I don't think thats quite right about the chickens being registered and a certain number of eggs having to be handed over. Chicken feed was rationed and you had to prove you had the chickens to get the feed so you could register a certain number of chickens. You could effectively then exchange your household egg ration for the chicken feed ration. That was a much better option since the egg ration was about 2-3 eggs a week but chickens will lay many more than that during the laying months.

Chickens lay a variable number of eggs though so it wasn't that you had to hand over a certain number of eggs to the authorities if you had chickens. People were encouraged to keep chickens to supplement their diets and were also encouraged to grow fruit and veg in their gardens which was also then their own to keep.

cloudtree Fri 01-Feb-19 20:58:16

The problem was the chicken feed ration wasn't sufficient to feed the chickens.

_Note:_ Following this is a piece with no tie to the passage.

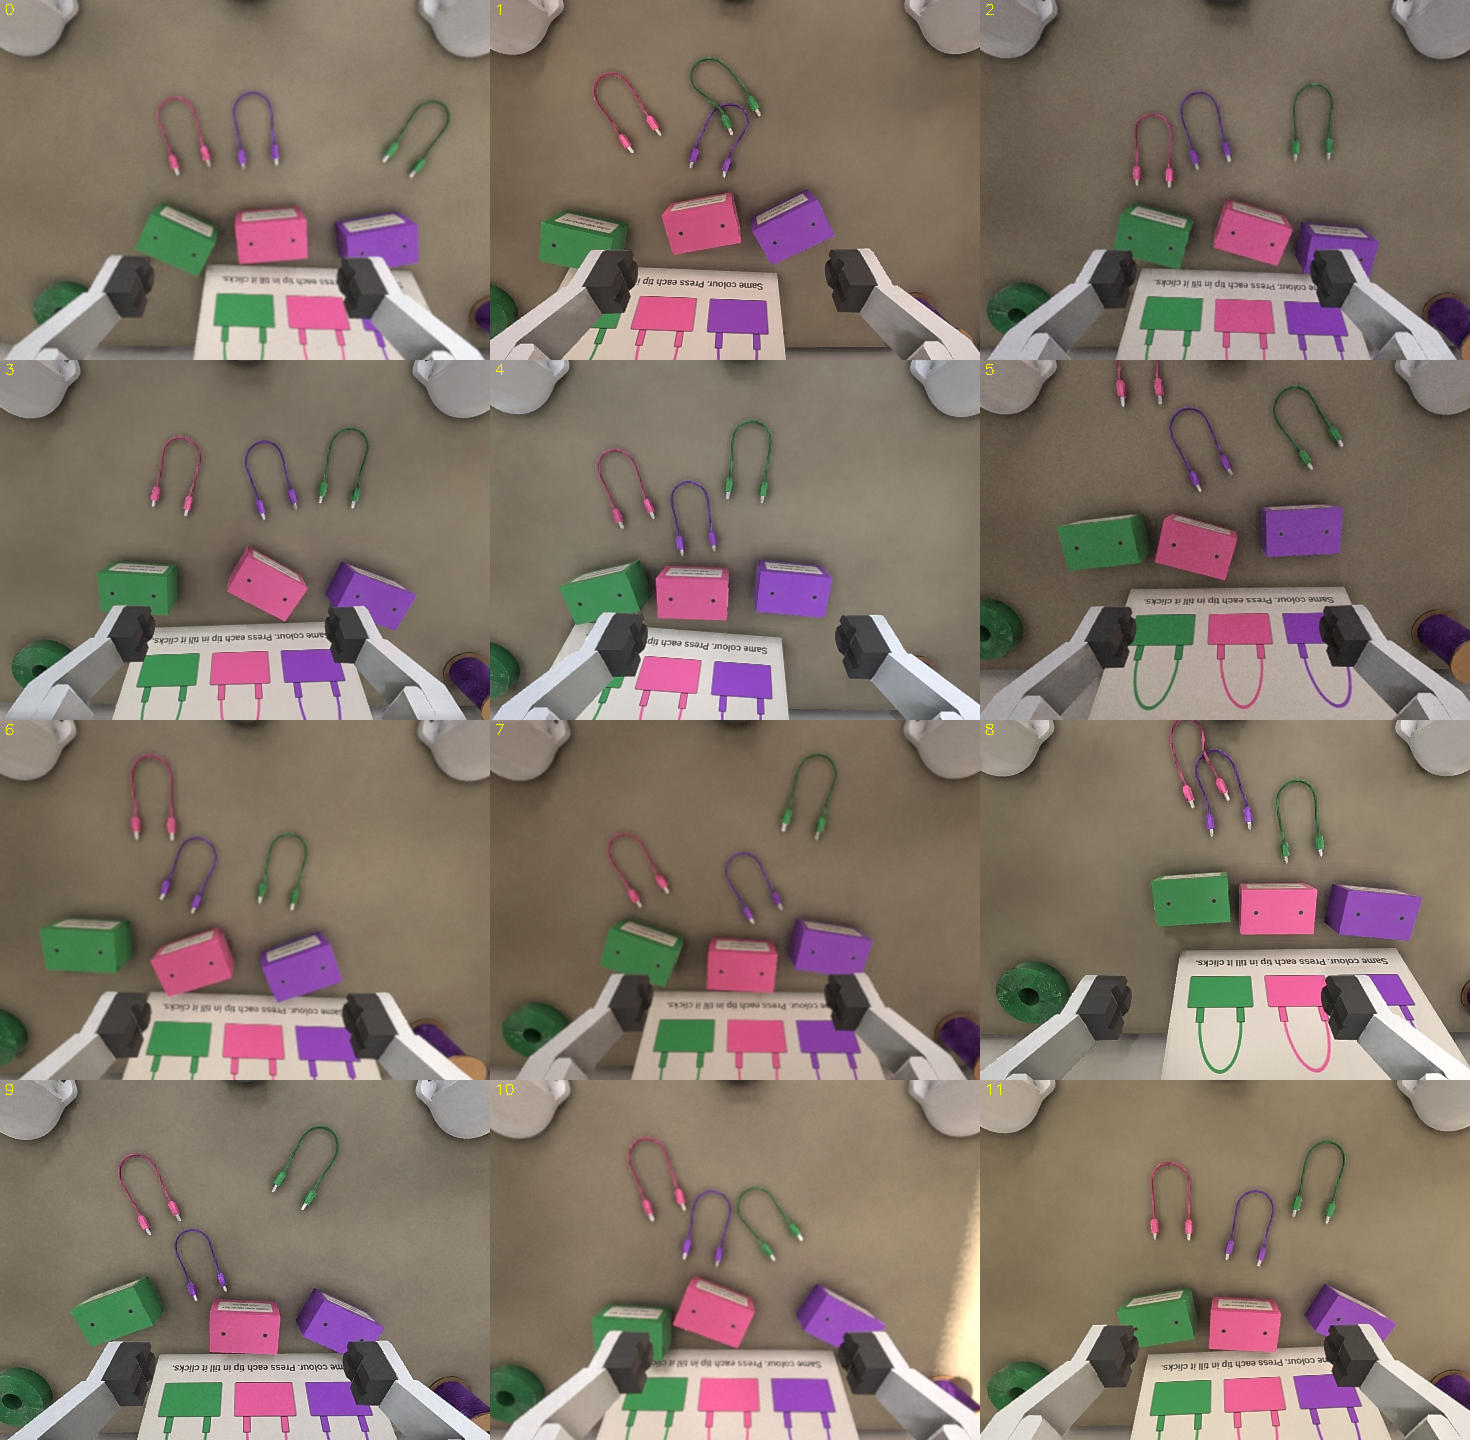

BadlyAgedMemes Fri 01-Feb-19 21:32:44

I've been talking about rationing with my DM last night. She was born during rationing, although not in the UK. One thing she stressed was that people in the countryside were pretty much always better off than those living in towns and cities. Even poor people in the countryside had either some land to grow something or to keep an animal or two, or some access to local "black market" trading with people they knew who had excess. (My greatgrandparents had cows, and bought "luxuries" with butter in the black market.)

A thing I'd never thought about: even though DM's folks kept animals, they needed special permits for things like how many animals they could slaughter and when. They weren't just able to make decisions on their own about the resources they owned themselves.